São oito quilómetros de palmeiral — umas 60000 árvores — alimentado por poços cujas roldanas em funcionamento criam a chamada Canção do M’Zab, fazendo inveja a Moufdi Zakaria, poeta mzabita de Beni-Isgen que compôs o hino nacional argelino. Progressivamente, outra música se impõe, pautada por bombas a motor. Fruta, cereais e vegetais crescem sob as palmeiras.

Nos arredores, gravuras diversas mostram a presença de antigas tribos. Aqui, todo o cenário é inspirador.

Explorar o Sara

Dos mais emblemáticos do planeta, o deserto do Sara está a mudar. Não precisamos de nos afastar demasiado para encontrarmos, no meio de total aridez, projectos agrícolas em formas de gigantes círculos verdes que são vistos desde o espaço. 

Explorando o Sara uns 270 quilómetros para sul, El Menia alberga uma igreja católica em terra de ninguém. Mais do que o edifício, a impressionante história e viagens de um missionário numa época em que os perigos eram bem maiores e a mobilidade uma romântica ilusão.

Nos arredores, há paisagens imponentes capazes de apaixonar qualquer experiente fotógrafo. Há um lago e abruptas dunas sem fim. E um nómada e dois camelos a cruzarem, lentamente, o horizonte. Contemplamos. E registamos.

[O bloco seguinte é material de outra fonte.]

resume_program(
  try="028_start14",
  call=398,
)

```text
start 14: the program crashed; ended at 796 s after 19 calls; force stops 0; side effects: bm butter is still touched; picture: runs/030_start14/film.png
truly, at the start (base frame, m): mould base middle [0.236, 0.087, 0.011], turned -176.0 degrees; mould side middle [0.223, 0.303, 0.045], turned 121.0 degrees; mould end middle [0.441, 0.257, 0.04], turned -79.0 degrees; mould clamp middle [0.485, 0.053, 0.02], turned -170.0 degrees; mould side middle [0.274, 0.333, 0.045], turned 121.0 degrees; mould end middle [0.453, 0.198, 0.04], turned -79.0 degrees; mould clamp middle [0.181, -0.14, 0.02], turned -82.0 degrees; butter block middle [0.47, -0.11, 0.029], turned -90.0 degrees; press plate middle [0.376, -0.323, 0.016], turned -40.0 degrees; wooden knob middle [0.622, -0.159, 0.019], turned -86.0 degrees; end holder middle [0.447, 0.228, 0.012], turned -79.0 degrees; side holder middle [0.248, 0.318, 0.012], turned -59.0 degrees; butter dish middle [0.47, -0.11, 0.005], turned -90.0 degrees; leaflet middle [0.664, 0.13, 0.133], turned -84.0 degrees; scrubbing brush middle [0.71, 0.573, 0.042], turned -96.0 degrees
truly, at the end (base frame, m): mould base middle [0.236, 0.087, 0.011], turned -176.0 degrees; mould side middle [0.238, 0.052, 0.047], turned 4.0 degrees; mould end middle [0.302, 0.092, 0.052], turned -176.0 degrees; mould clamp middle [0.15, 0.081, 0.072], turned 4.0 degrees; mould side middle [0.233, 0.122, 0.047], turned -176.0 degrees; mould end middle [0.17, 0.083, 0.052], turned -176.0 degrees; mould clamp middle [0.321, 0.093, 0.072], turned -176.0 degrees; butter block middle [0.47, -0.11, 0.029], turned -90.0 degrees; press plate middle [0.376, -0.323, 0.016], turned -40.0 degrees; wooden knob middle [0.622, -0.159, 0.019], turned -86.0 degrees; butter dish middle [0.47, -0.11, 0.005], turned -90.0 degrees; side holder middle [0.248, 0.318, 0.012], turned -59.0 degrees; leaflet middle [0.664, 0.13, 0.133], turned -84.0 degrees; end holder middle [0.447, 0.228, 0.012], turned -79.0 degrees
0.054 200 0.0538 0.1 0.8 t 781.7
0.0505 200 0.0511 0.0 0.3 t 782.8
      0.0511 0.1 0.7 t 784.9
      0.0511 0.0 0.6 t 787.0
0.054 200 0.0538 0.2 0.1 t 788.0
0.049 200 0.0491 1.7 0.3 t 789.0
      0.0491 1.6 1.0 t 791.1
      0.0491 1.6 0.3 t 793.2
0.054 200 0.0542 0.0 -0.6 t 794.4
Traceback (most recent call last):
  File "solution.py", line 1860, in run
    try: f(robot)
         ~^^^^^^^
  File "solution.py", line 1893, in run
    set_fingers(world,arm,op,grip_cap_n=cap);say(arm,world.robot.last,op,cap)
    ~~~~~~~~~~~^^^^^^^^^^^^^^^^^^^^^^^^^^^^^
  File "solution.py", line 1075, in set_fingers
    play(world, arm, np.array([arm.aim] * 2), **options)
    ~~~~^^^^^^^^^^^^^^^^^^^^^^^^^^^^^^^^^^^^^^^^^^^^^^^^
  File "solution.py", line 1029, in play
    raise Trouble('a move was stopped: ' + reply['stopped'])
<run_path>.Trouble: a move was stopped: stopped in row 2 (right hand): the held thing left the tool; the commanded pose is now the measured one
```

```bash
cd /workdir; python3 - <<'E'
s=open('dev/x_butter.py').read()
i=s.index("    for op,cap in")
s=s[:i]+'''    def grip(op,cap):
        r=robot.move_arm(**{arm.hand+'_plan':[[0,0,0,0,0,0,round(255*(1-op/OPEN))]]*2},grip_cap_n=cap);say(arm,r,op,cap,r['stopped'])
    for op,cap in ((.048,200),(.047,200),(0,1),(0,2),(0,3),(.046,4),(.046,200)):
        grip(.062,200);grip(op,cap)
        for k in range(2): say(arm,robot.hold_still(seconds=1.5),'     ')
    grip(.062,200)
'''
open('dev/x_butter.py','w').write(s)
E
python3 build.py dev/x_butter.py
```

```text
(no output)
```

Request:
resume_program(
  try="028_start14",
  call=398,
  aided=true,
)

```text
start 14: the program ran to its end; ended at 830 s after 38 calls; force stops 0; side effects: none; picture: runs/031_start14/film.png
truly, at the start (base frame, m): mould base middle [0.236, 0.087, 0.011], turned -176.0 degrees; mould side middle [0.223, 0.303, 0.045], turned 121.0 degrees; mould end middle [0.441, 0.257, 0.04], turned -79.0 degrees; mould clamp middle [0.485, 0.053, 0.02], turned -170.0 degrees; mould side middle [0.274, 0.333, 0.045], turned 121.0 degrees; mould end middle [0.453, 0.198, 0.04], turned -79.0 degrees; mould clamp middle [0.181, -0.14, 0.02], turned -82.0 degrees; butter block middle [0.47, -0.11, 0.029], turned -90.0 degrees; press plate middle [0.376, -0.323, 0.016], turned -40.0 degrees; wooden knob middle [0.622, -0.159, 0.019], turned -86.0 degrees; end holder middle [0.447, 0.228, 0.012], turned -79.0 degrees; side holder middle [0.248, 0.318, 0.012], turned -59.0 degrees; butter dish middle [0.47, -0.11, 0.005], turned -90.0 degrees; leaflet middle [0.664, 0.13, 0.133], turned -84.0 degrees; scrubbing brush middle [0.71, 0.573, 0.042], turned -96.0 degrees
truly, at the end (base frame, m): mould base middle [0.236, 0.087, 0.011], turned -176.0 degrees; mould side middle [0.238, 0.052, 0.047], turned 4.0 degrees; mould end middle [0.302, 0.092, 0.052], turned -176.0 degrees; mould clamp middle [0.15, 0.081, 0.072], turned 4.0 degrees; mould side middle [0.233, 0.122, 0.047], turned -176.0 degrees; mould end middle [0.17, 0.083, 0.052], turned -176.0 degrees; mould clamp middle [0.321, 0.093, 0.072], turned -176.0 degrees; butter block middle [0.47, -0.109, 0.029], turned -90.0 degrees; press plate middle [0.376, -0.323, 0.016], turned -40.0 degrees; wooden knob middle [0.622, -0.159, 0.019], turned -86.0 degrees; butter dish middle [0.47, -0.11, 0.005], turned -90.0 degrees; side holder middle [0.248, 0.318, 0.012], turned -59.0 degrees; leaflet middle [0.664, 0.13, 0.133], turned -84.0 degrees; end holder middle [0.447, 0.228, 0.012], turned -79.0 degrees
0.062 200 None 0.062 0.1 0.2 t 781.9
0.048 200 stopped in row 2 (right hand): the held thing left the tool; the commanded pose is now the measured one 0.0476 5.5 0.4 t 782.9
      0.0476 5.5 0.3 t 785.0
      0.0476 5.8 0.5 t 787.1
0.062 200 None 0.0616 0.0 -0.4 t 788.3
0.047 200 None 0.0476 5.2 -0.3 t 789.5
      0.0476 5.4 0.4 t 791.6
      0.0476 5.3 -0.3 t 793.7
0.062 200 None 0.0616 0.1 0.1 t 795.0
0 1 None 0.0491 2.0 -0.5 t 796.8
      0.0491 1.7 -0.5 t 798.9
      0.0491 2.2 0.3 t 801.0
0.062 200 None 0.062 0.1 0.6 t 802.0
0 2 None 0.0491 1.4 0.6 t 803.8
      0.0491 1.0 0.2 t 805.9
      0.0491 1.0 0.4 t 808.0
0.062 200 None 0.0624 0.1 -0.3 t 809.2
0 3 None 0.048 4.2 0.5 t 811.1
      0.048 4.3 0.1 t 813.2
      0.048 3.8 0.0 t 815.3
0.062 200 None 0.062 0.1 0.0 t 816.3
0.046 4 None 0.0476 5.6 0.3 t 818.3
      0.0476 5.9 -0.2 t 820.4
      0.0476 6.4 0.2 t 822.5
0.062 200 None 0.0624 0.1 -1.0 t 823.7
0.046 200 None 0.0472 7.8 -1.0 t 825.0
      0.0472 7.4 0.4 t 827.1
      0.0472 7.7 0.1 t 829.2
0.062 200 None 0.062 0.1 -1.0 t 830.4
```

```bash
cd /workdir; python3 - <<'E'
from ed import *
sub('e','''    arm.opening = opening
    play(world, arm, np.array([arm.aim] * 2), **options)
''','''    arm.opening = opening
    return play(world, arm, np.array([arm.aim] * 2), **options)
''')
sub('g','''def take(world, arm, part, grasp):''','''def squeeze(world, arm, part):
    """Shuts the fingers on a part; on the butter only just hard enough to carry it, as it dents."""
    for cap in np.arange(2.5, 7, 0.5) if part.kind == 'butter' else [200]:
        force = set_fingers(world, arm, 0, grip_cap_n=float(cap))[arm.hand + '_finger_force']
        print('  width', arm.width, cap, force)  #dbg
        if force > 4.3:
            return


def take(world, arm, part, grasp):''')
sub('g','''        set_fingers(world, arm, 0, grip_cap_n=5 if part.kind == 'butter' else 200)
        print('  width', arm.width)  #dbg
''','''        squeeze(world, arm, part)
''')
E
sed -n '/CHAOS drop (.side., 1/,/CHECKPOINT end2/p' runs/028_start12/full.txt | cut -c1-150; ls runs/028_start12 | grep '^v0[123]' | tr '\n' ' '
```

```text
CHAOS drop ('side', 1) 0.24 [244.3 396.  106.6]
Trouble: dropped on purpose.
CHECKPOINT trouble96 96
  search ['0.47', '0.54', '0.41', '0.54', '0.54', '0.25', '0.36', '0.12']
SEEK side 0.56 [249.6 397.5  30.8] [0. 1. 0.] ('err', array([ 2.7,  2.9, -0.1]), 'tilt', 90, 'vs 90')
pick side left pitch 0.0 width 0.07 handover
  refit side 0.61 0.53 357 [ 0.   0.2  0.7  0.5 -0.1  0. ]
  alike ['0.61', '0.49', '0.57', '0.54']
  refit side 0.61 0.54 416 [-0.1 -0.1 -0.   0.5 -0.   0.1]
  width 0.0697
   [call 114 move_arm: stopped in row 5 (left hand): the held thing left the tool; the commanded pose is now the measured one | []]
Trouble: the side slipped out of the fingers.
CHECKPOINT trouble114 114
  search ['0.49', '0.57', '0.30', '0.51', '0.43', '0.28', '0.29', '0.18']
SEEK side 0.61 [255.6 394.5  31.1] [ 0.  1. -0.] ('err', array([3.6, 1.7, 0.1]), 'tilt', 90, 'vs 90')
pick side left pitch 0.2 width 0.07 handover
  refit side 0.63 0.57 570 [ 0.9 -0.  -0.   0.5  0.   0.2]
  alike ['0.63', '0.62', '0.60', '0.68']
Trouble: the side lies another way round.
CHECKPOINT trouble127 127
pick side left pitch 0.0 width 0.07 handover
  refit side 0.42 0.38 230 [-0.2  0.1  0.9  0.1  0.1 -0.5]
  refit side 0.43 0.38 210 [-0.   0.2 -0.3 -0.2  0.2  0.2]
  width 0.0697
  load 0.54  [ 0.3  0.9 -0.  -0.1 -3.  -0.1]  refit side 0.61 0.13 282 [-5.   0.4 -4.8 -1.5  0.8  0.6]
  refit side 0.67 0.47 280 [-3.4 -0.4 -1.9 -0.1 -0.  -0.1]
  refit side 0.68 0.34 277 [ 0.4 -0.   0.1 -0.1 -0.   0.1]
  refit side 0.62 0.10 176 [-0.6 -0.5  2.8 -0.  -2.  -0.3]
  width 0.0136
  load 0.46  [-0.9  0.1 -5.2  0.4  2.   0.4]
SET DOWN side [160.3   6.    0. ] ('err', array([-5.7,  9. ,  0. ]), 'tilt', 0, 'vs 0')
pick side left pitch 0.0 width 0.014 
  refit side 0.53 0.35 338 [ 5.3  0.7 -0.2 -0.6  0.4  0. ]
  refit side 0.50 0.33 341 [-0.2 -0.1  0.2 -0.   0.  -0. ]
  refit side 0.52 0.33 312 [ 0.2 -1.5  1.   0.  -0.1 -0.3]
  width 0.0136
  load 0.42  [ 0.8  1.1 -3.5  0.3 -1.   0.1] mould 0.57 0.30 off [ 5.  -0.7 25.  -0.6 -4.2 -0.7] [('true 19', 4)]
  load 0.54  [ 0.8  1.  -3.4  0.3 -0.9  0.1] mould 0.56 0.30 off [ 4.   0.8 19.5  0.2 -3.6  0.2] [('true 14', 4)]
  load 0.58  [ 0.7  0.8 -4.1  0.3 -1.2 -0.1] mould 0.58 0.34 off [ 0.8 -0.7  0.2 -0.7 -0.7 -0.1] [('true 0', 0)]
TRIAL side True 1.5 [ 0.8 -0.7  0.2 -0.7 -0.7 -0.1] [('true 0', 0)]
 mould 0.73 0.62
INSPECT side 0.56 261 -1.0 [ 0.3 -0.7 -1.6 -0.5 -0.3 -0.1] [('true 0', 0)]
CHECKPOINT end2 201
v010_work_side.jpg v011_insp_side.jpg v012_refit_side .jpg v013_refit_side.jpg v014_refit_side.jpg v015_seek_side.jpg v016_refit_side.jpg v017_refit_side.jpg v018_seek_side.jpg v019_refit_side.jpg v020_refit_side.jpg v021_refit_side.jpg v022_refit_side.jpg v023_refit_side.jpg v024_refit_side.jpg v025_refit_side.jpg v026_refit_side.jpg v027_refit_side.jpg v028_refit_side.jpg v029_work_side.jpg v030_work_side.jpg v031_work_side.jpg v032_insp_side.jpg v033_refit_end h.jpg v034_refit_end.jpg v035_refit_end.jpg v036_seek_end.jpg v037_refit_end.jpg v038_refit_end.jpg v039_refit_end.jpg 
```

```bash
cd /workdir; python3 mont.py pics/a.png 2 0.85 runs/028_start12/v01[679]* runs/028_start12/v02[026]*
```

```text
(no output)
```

Nesta Argélia do sul os Verões são excessivamente quentes, com as temperaturas a poderem chegar aos 45º, enquanto os Invernos são serenos, embora os termómetros possam baixar aos 5.º. Esta terra inóspita também nos brinda com tempestades de areia, entre Março a Maio.

Todas as Primaveras, decorre em Metlili-Chaamba, a uns 30 quilómetros de Ghardaia, o Day Mehr: gente de todo o país junta-se para célebre corrida de camelos. Em Março e em Abril há um importante festival de tapetes.

Antropólogos, arquitectos, investigadores e historiadores sucedem-se neste fantástico M’Zab. Ávidos da sua riqueza cultural, antropológica e arquitectura singular. Ler este artigo é como contemplar a encantadora Ghardaia através de um único olho. Por que não fazer (já) a mala e experienciá-la com ambos?